Petani Batuampar Bukan Berstatus Pemohon Lahan

  • 18 Juni 2015
  • 00:00 WITA
  • Denpasar
  • Dibaca: 2128 Pengunjung

Denpasar, suaradewata.com - Ada sejumlah pihak yang keliru menafsirkan perjuangan para petani Batuampar, Pejarakan, Buleleng. Sebab, perjuangan para petani ini justru diplintir dengan menyebut bahwa para petani berstatus sebagai para pemohon sertifikat atau lahan.


"Padahal faktanya, para petani yang berjumlah 77 KK tersebut adalah pemilik sah lahan seluas 45 hektar di Batuampar," kata anggota Komisi I DPRD Provinsi Bali Nyoman Tirtawan, di Denpasar, Rabu (17/6).

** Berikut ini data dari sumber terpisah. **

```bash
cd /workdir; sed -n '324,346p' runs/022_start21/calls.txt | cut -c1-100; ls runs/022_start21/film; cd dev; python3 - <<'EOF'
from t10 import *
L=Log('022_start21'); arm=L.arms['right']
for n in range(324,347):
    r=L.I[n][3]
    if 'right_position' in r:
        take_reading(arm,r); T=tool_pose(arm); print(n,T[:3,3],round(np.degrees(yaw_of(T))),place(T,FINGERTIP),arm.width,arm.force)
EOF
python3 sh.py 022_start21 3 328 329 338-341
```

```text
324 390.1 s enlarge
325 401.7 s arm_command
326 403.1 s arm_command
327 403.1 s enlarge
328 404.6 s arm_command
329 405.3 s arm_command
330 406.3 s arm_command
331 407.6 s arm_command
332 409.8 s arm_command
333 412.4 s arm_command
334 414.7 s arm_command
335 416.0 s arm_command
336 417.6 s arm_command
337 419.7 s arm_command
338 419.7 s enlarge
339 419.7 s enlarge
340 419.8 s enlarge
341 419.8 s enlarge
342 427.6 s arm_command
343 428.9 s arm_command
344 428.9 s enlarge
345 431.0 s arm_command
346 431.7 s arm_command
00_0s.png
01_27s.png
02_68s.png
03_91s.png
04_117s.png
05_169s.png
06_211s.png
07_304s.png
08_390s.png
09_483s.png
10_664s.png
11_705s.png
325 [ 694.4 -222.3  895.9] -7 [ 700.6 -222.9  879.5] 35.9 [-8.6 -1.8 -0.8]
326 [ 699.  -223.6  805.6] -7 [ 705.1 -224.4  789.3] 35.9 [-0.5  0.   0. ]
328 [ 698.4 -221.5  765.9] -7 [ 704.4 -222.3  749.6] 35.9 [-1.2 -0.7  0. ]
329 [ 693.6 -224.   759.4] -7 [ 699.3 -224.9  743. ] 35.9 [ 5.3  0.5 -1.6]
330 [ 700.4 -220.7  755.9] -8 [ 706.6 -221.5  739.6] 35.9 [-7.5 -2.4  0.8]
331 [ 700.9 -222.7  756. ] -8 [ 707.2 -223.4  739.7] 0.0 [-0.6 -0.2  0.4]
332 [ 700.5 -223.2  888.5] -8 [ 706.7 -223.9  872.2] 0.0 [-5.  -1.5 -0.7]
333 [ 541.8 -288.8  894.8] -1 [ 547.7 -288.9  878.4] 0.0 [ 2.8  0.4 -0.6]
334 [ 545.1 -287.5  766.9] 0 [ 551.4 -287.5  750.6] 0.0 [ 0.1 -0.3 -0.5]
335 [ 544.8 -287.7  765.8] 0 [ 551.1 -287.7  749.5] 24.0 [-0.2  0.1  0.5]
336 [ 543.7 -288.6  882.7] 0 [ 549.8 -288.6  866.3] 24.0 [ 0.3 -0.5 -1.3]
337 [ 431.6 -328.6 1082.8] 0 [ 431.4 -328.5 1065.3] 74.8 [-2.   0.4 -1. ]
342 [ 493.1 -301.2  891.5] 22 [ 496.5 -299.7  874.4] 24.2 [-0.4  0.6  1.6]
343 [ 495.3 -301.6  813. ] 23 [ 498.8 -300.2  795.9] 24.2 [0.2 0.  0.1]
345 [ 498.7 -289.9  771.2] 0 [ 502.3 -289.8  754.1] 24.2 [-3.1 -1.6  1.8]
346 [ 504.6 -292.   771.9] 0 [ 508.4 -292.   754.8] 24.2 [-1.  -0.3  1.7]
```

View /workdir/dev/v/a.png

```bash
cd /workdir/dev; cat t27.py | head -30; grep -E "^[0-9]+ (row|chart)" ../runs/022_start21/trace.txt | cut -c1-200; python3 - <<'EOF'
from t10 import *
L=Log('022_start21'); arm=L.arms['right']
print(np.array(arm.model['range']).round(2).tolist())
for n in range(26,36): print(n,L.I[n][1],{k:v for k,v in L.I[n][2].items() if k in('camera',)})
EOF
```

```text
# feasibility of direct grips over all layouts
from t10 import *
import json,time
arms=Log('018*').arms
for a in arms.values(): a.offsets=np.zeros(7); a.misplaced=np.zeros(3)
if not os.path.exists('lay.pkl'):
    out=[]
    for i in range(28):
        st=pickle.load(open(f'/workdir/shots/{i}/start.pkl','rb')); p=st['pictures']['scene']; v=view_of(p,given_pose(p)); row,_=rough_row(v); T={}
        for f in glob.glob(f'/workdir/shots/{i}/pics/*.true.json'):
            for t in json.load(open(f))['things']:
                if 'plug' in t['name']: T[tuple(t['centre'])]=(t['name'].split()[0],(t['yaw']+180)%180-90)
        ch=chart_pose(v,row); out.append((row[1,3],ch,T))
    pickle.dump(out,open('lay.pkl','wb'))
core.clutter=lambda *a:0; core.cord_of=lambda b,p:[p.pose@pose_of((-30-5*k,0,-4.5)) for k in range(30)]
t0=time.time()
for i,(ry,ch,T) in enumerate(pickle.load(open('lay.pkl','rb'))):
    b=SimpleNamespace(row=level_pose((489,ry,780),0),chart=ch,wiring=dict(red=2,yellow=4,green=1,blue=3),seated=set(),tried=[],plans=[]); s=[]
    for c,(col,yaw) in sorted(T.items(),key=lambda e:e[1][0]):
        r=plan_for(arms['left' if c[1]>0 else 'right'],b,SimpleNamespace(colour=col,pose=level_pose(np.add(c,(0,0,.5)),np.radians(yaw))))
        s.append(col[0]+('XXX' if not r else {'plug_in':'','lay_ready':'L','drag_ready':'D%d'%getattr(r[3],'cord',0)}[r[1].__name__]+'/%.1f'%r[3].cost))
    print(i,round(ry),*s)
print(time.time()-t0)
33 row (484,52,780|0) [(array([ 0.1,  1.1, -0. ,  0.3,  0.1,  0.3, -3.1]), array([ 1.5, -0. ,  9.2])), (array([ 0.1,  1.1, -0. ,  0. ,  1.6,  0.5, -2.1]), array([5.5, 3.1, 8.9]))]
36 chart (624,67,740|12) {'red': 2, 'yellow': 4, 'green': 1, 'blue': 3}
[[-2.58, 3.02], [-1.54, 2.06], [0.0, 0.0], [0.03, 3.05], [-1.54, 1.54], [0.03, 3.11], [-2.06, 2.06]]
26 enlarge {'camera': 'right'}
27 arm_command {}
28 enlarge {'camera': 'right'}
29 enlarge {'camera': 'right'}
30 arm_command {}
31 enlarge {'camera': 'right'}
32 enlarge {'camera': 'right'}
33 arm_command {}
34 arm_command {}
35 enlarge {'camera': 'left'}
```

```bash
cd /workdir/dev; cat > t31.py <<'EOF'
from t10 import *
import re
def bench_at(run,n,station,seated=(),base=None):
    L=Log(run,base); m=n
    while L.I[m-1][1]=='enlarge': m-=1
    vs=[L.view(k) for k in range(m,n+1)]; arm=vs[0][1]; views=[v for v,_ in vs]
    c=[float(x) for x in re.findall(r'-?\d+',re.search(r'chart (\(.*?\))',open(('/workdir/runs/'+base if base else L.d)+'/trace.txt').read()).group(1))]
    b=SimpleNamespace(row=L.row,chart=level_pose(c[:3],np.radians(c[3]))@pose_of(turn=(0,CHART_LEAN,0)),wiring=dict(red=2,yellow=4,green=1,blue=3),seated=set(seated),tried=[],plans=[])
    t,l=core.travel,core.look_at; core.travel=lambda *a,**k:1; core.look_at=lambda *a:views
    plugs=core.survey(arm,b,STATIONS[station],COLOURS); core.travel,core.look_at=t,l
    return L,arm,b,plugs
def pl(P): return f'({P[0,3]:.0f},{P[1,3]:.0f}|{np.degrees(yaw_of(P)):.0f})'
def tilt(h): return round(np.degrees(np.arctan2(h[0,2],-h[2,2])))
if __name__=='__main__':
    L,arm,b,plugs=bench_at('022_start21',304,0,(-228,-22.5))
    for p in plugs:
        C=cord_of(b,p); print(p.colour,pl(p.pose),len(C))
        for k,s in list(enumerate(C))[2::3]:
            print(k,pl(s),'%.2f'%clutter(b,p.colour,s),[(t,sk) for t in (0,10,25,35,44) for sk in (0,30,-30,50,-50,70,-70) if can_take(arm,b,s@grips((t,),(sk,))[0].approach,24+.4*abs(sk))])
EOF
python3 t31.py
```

Para petani ini, kata dia, akan berjuang habis-habisan untuk mempertahankan lahan milik yang telah dirampas oleh penguasa. "Jadi kalau ada yang menafsirkan bahwa mereka berstatus pemohon lahan, itu keliru," tandas politisi NasDem asal Buleleng ini.

Menurut dia, ada banyak bukti hukum yang menegaskan bahwa lahan seluas 45 hektar tersebut adalah milik para petani. Selain Surat Keputusan (SK) Mendagri Tahun 1973 dan 1982, para petani juga telah mengantongi Sertifikat Putih pada tahun 1959.

"Jadi jelas, para petani tidak sedang memmohon tanah atau memohon sertifikasi tanahnya, tetapi mempertahankan tanah tumpah darah mereka," tandas Tirtawan.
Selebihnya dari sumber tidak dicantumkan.